The audience sounds were loud, but they went down as he moved forward and began to plant imaginary seeds in a victory garden in the center ring. As he planted, he also ate some of the seeds. Soon there were no seeds. He took off his hat to scratch his head, and there was a frog perched there. He spent a few minutes trying without success to determine where the frog sound was coming from. The crowd roared.

Then he picked up a broom and began to sweep or pretend to sweep. It took me and Willie a few seconds to see that he could also sweep the spotlight that lit him up. The spotlight grew a bit smaller as he swept it, and then it tried to run away. Willie chased it, holding onto his hat with one hand and the broom with the other. Gradually the circle of light got tired and Willie began to sweep it smaller and smaller until there was only a yellow spot about the size of a plate. He reached under his jacket, pulled out a dustpan, put it down, swept the last circle of light into the pan, and the tent went dark.

There was a beat of silence and then thunderous applause in the darkness. I was crying. I didn’t know what the hell I was crying about, and I didn’t want that light to come on and people to see me, but it came on. Two boys, fat kids stuffing their faces with popcorn, looked at me. One pointed and spit out about half a pound and laughed. I walked away and out the same tent flap I had come in, expecting to run into the waiting arms of Alex the angry cop, but I didn’t. Alex wasn’t there. Hitchcock wasn’t there. The band struck up behind me, and I walked slowly away, determined that if there was a threat to Emmett Kelly, it had to be stopped.

I stayed in the shadows, moved past tents and wagons, people talking in concession stands, and to a wagon I had been told to find marked with a big red number forty-five. Elder and I had agreed to stay away from Kelly’s wagon, the clown tent, and Elder’s office wagon, in case Nelson decided to look where he had already seen me or might look.
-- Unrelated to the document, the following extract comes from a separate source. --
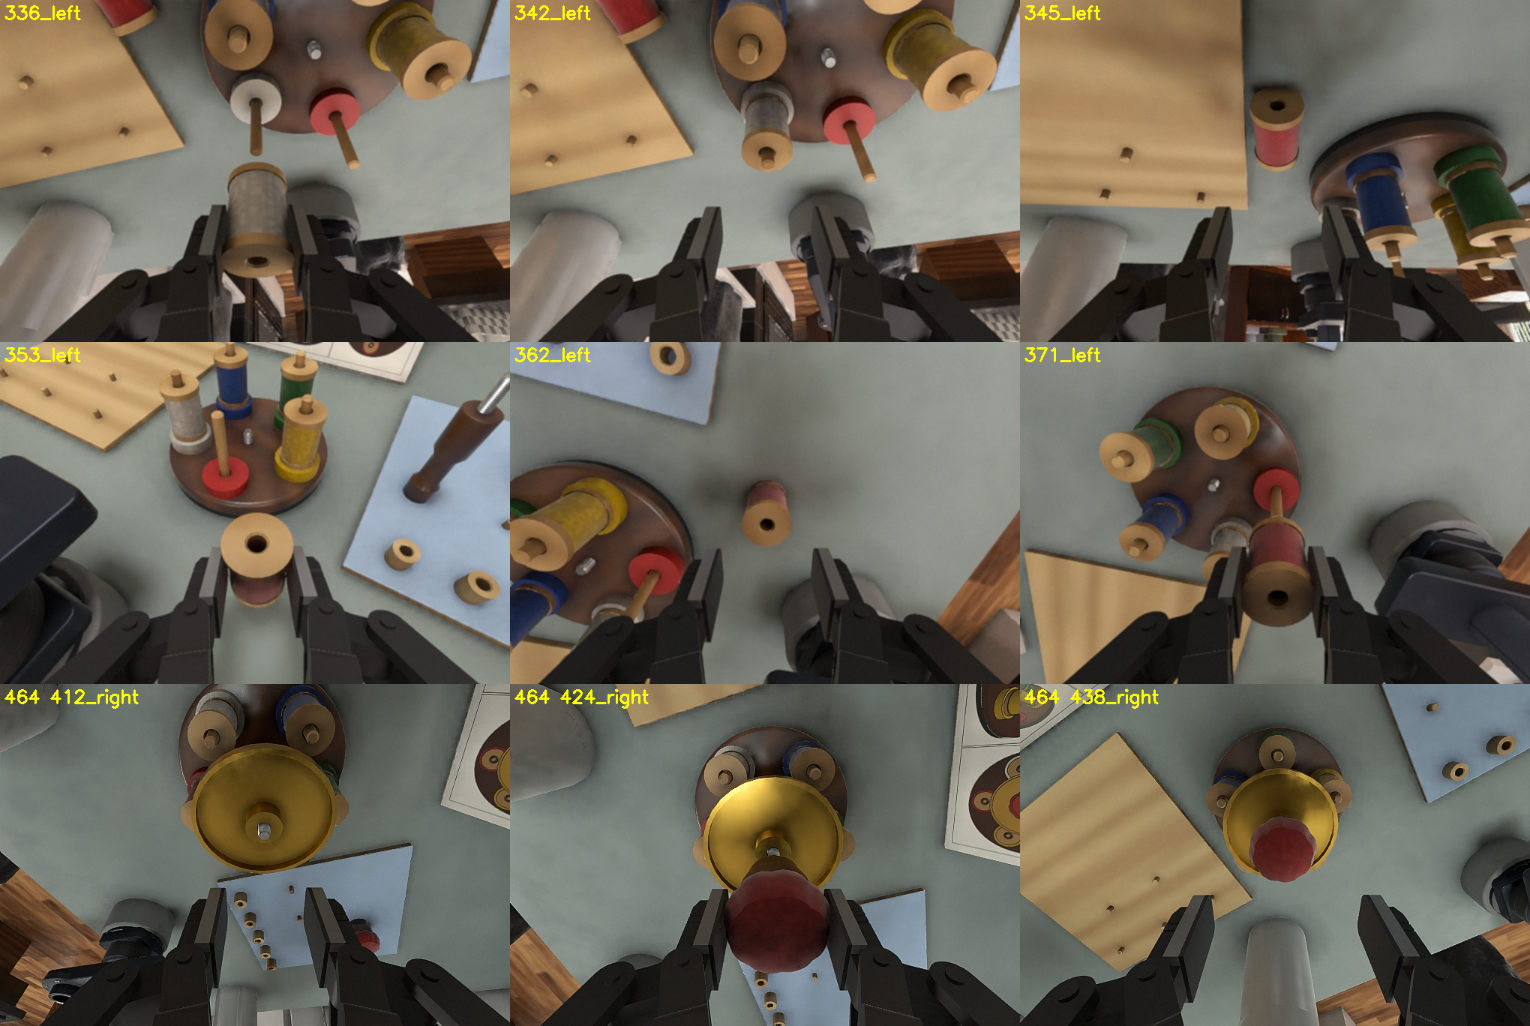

I knocked at the door of forty-five, and it opened. Peg was startled for a second and then put out her hand to help me up. I had trouble getting through the door with my inner tube and ache, but we popped me in.

“Nice place,” I said, starting to take off my pants.

She was wearing a robe and pajamas. Her hair was down, and she looked comfortable and comforting.

“Hold it,” she said.

“Don’t get me wrong,” I said, continuing. “I’ve got to get out of this tube and sit down. My back hurts, and I miss the feeling of just getting off my legs. I’m not going to attack you in a clown suit.”

“Or any other way?” she asked with a smile, watching me struggle.

“Depends on if you keep laughing at me like that or give me a hand.”

She gave me a hand, getting close enough for me to decide that she smelled good, not perfume good but clean good. As soon as I had inched out of the tube after removing my pants, I sat in a chair in my shorts, still wearing my clown makeup, tore off the hat, rubbed the indentation under my chin from the rubber band, and scratched my stomach furiously.

Peg was holding her stomach with laughter.

“I’d rather face Alex in that Mirador cell than put that costume back on,” I said. “You’ve got a great laugh.”